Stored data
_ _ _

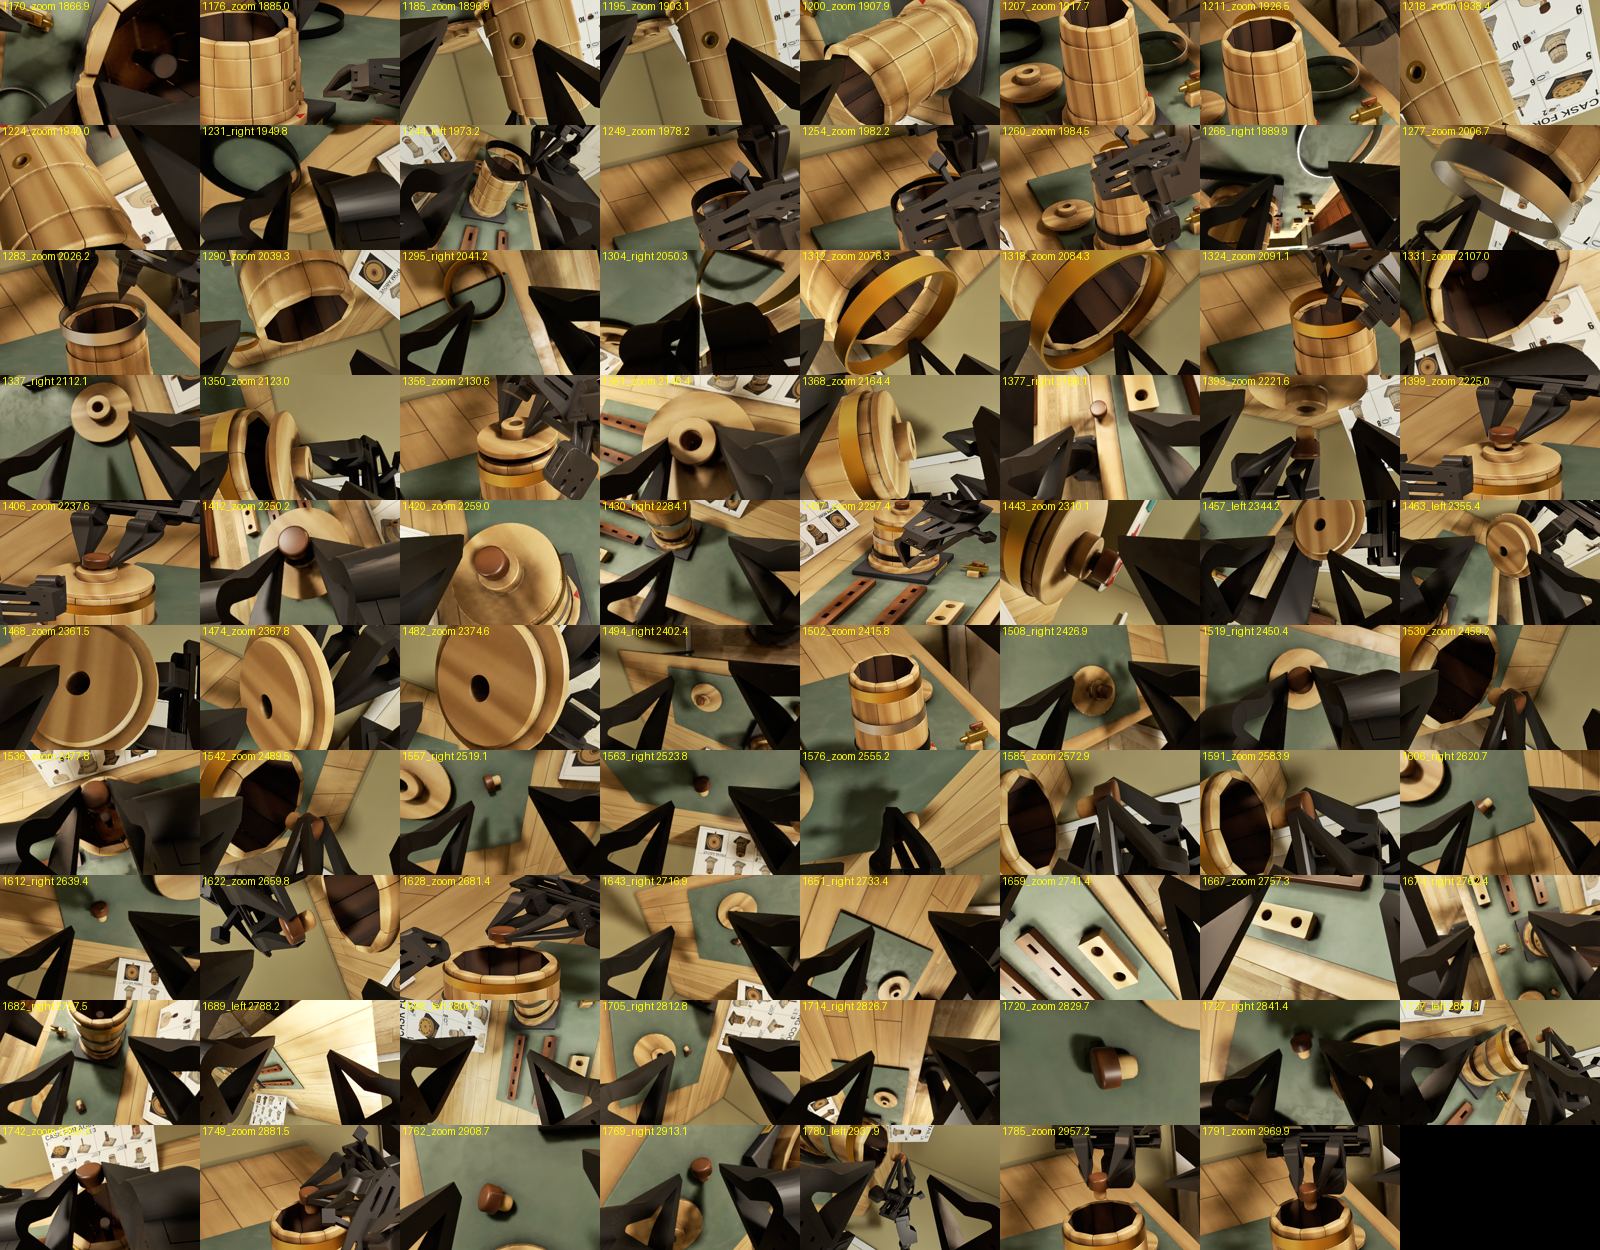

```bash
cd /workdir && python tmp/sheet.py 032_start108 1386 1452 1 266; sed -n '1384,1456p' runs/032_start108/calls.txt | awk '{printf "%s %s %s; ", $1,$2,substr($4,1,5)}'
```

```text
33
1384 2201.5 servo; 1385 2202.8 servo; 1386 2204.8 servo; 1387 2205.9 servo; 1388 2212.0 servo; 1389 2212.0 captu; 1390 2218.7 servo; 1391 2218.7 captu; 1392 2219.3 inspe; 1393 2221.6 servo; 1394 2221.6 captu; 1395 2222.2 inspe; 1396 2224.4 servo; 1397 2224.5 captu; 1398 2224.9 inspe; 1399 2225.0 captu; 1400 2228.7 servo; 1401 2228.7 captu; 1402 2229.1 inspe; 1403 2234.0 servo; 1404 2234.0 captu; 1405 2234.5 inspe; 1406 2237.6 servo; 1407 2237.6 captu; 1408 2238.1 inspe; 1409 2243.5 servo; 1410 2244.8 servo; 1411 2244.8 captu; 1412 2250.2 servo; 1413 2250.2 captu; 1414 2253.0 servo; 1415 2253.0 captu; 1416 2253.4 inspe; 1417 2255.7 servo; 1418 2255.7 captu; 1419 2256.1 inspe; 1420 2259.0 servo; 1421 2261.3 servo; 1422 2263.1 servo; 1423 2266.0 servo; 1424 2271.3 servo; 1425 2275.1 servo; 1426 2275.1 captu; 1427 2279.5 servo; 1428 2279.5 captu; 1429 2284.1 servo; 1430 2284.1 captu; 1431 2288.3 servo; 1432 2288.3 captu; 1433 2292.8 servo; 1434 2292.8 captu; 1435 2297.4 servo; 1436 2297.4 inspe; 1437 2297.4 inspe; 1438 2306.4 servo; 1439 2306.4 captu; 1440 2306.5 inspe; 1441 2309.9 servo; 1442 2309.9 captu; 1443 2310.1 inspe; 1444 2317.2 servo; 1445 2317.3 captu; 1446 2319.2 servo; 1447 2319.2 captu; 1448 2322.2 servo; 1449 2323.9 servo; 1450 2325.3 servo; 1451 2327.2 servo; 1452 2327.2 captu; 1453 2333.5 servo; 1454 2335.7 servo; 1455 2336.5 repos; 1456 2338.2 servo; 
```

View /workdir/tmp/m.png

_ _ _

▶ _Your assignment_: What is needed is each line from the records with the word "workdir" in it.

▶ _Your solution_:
cd /workdir && python tmp/sheet.py 032_start108 1386 1452 1 266; sed -n '1384,1456p' runs/032_start108/calls.txt | awk '{printf "%s %s %s; ", $1,$2,substr($4,1,5)}'
View /workdir/tmp/m.png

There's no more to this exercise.